Media representatives of the university system and the Chapel Hill campus declined to make further comment.



Charlotte mayor headlines with Cooper at King Day service
RALEIGH, N.C. (AP) – The mayor of North Carolina’s largest city will share the stage with Gov. Roy Cooper and others at the annual Martin Luther King Jr. service for state government employees.
Charlotte Mayor Vi Lyles is the special guest speaker for Friday’s King holiday observance at First Baptist Church in downtown Raleigh.
The historically-black congregation has shared the service locale over the years with the historically-white First Baptist Church at the opposite corner of Capitol Square.
The service usually features music by the state employees’ choir and the announcement of the annual winner of the John R. Larkins Award, which honors a state worker who has shown commitment to justice and equality.



Shutdown delays disaster relief for some N. Carolina farmers
(Information from: The Fayetteville Observer, http://www.fayobserver.com)
CAPE FEAR, N.C. (AP) – The federal government shutdown is delaying disaster relief for some North Carolina farmers.
The Fayetteville Observer reports the shutdown has mostly closed the federal Farm Service Agency responsible for a document required in farmer applications for state disaster relief. North Carolina set aside $240 million to assist farmers who sustained losses during Hurricane Florence and Michael last year.

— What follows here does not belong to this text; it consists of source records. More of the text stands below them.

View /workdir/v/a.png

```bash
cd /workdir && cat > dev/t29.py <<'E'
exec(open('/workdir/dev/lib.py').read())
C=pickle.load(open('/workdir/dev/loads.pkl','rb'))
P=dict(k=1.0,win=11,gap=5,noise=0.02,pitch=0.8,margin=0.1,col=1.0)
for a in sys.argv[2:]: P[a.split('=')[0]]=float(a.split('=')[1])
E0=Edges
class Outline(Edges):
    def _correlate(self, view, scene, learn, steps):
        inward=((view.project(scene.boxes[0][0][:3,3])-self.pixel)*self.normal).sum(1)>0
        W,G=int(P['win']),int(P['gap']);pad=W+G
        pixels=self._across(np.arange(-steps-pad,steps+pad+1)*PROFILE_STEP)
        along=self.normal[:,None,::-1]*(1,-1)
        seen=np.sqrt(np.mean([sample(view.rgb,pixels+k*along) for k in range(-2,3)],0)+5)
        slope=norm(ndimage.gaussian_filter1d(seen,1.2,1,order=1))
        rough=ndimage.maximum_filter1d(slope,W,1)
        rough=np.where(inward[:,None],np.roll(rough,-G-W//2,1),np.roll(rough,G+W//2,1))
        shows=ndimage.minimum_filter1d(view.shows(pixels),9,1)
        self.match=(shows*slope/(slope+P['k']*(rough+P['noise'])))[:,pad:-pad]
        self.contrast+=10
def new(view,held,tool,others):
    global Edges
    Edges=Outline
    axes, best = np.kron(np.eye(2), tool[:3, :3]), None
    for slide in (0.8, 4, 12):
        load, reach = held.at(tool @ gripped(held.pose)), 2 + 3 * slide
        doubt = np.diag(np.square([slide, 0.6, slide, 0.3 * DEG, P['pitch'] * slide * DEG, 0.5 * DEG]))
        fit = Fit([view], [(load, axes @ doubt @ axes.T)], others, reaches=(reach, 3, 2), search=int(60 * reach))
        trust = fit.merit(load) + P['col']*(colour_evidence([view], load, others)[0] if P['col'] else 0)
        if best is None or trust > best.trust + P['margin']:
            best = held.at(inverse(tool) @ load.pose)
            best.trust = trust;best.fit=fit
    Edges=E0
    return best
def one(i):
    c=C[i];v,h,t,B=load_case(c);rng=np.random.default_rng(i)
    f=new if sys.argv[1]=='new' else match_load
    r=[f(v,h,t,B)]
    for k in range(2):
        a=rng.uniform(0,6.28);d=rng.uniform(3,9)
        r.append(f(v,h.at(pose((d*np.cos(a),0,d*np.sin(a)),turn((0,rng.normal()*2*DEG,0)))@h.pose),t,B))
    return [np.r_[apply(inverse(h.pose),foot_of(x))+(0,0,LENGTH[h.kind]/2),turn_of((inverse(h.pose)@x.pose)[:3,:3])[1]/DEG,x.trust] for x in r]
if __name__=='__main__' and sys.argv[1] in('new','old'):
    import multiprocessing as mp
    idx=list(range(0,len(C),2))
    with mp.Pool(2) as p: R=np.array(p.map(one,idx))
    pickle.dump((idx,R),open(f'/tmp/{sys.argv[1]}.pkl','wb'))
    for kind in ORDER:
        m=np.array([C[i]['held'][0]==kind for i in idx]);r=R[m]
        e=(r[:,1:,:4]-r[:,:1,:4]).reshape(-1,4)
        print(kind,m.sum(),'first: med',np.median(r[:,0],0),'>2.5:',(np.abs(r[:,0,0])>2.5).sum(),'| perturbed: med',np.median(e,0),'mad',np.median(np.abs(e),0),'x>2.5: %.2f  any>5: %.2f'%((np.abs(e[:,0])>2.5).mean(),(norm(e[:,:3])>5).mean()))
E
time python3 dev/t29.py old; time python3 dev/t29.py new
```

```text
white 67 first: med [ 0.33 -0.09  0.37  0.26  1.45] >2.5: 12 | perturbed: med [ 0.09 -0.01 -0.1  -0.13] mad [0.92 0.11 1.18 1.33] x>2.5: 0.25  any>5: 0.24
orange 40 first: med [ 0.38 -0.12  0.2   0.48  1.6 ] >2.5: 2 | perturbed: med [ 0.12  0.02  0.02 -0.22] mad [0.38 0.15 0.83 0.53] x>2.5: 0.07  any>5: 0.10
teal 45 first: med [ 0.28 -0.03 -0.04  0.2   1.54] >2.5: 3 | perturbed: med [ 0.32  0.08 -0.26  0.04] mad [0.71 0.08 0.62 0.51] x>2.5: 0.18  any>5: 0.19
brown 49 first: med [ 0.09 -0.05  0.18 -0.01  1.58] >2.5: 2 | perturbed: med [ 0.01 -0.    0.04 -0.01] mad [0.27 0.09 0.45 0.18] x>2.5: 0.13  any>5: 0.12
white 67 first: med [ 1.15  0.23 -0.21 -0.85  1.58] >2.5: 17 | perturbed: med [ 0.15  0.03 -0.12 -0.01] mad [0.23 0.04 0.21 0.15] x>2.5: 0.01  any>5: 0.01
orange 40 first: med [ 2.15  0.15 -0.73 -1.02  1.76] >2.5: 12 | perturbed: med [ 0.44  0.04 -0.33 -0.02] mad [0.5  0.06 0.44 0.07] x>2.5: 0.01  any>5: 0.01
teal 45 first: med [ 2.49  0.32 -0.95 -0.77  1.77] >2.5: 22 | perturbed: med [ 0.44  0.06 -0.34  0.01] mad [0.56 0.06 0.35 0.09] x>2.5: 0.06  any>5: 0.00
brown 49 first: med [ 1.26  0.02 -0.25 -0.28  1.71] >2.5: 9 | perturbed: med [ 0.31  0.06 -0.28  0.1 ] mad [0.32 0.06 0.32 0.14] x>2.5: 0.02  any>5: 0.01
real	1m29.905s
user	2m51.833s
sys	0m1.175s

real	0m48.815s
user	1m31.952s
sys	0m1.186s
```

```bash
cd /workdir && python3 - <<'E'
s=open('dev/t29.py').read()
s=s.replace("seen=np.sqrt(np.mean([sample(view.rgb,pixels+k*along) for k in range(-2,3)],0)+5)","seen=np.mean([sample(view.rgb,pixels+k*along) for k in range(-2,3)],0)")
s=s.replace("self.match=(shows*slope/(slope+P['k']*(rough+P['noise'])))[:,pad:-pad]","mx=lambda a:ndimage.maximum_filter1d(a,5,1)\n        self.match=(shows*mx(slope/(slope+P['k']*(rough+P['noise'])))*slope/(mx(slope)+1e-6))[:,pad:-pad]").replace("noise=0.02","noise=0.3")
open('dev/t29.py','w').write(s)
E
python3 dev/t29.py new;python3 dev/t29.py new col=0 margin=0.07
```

The program is overseen by the state Department of Agriculture and Consumer Services, and applications require certifications of acreage by the Farm Service Agency. State Department of Agriculture Chief Deputy Commissioner David Smith says about 900 farmers are waiting on that certification and more than 7,000 farmers say they need the program’s help.
The Farm Service Agency says it won’t be working on relief programs when some offices open Friday and Tuesday.